A few hours after we published a story on the luxury travel a billionaire provided to Supreme Court Justice Clarence Thomas, the email arrived in my inbox.
A reader had tapped out a single sentence on their iPhone and hit send: We should look, it said, at a relative Thomas had taken in and raised as a son. The reader informed me that Harlan Crow, the same politically connected billionaire who had bankrolled the justice’s travels around the globe, had also paid private school tuition for the relative.
My colleagues and I chased down the tip; a key break came when we found direct evidence of the billionaire’s tuition payments in some bankruptcy filings for one of the private schools in question. As we reported in the resulting story a few weeks later, the billionaire had paid roughly $100,000 for private school tuition, essentially a gift of cash to a sitting Supreme Court justice.
Crow’s office told us that he “has long been passionate about the importance of quality education and giving back to those less fortunate.” Thomas didn’t respond to questions for the story. On Friday, the justice acknowledged for the first time in a new financial disclosure filing that he should have publicly reported two free vacations he received from Crow.
At ProPublica, we often discuss the concept of the “maximum story.” It comes up when we’re deciding whether it’s worth spending a chunk of time reporting on a given topic.

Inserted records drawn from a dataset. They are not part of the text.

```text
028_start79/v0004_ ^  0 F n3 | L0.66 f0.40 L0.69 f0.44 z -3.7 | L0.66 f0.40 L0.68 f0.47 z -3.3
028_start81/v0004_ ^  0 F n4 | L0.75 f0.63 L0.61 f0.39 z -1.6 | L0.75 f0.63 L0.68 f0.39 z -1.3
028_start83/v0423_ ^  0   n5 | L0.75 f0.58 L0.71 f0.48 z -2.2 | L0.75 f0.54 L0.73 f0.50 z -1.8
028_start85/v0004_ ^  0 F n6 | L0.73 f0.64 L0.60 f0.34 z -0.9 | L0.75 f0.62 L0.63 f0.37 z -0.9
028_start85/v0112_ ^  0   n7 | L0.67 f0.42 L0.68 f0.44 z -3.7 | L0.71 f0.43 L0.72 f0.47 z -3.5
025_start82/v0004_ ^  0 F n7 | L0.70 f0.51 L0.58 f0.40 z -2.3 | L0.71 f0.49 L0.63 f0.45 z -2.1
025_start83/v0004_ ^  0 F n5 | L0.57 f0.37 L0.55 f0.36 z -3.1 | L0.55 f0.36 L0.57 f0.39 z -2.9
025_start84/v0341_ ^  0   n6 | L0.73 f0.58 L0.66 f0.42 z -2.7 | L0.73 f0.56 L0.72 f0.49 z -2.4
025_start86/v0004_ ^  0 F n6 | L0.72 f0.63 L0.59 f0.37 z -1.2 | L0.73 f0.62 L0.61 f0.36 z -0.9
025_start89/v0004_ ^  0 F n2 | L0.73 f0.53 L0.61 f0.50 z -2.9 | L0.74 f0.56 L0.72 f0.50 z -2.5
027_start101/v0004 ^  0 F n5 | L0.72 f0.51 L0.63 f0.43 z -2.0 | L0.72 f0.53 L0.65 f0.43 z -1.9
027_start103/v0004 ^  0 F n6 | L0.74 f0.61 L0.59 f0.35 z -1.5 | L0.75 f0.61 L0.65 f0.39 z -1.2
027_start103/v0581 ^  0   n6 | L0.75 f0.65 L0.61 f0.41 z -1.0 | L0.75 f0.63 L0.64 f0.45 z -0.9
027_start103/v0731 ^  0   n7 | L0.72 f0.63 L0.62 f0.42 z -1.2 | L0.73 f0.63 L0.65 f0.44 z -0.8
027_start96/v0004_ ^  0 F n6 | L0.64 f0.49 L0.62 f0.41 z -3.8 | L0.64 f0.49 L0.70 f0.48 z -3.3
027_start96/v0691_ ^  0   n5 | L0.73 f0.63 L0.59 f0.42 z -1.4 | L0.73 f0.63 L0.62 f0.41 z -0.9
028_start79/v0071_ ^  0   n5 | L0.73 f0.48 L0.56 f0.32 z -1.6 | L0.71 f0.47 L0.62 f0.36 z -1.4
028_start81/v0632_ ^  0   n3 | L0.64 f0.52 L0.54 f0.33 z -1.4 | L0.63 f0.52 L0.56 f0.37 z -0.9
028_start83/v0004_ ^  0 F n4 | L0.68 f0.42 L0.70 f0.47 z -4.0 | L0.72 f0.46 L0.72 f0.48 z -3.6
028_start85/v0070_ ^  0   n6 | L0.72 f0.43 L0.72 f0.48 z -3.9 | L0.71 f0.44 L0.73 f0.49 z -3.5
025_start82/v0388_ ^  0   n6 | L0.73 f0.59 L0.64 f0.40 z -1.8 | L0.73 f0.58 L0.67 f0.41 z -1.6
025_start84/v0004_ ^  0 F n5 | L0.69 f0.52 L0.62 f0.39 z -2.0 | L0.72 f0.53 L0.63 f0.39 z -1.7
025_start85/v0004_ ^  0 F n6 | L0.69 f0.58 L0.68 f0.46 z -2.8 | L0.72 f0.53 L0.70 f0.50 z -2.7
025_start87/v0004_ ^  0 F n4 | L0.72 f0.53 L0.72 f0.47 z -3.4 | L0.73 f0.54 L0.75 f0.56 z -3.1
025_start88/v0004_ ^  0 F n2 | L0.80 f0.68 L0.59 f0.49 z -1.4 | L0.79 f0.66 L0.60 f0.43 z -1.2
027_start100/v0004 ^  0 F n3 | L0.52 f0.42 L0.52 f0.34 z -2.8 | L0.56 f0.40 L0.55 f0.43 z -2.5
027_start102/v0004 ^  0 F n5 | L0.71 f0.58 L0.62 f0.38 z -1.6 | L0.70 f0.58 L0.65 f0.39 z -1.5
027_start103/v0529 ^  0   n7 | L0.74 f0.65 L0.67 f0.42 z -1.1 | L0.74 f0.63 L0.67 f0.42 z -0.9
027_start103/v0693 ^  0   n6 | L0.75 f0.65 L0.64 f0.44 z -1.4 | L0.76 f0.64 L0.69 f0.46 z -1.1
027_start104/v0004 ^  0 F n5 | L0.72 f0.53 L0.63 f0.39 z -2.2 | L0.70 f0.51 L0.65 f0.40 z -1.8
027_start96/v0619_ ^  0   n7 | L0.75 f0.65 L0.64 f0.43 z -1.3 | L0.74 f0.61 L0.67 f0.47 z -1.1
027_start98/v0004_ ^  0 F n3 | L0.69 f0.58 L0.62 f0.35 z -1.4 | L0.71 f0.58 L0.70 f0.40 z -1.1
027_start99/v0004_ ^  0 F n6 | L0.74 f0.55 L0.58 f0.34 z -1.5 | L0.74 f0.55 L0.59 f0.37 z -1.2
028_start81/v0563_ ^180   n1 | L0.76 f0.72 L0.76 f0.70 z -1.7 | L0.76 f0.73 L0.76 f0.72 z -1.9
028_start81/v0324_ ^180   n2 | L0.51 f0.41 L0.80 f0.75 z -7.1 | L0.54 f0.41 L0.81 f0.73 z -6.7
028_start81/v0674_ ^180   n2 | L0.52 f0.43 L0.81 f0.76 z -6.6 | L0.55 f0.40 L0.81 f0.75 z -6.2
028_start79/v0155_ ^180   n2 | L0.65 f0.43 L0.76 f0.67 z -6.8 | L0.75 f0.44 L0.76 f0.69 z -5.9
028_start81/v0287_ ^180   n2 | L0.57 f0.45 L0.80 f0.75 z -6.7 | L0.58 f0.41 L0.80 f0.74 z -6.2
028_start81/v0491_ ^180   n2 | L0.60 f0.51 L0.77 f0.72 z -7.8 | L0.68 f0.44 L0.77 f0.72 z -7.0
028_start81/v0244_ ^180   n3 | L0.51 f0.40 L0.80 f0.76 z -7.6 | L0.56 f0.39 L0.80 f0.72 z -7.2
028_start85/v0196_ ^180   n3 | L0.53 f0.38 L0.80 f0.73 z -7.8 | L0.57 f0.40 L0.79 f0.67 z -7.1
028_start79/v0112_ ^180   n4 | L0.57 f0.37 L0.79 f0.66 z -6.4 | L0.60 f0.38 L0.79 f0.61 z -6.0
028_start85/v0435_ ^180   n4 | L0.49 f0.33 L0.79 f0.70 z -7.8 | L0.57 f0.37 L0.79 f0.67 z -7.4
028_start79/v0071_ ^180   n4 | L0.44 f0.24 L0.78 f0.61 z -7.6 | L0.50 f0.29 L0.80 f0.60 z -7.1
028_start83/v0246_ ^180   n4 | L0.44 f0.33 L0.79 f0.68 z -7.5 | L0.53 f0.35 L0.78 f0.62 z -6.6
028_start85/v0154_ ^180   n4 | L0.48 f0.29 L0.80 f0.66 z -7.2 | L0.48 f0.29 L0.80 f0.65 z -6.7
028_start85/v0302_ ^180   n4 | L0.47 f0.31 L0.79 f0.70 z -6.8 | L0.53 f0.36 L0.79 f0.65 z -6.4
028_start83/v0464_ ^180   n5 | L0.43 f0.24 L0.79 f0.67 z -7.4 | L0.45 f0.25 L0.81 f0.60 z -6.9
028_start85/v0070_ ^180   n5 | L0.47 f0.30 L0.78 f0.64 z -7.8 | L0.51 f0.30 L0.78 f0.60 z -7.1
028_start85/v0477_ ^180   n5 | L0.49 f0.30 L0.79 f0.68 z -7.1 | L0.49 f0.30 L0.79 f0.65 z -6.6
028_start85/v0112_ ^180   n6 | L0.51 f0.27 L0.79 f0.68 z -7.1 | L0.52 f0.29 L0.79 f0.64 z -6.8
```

In gambler’s terms, it translates to what’s the biggest potential payoff of making this bet? What’s the best story, the one most vital to the public, that we might land?
It’s a useful idea, but the truth is the maximum story is often one we can’t even imagine. That was the case with the private school tuition tip. My co-workers and I had spent the previous four months piecing together the luxury travel provided to Thomas, but we had not dreamed that a billionaire was also secretly paying basic living expenses for a justice.
And we never would have thought to look if not for the reader who made the decision to write in with that tip. I’ve been a reporter here at ProPublica for more than 12 years covering politics and business, and every major story I’ve worked on has been propelled forward by tips.
I spent years reporting on how Intuit, the maker of TurboTax, has worked against making tax preparation easier and less costly. When I wrote about misleading marketing tactics by Intuit that cost Americans tax filers billions of dollars, I relied on tips from employees at all levels of the company. Sometimes we heard from executives who attended strategy meetings; other times we heard from customer service reps who were unsettled by what they were being asked to do.
After we published, we heard from hundreds of readers who’d experienced deceptive tactics, and we wrote about that, too. In the end, those stories directly led to a legal settlement that delivered $141 million back to consumers.
Many of my sources need to be anonymous, so I’m somewhat limited in what I can tell you about them. In the past, they’ve included company insiders like the Intuit employees or whistleblowers who have seen something that troubled them. But I’m constantly surprised by what I think of as the hydraulics of information: something heard in a restaurant, seen on the street or mentioned by a relative. Those, too, are often important leads for our reporting.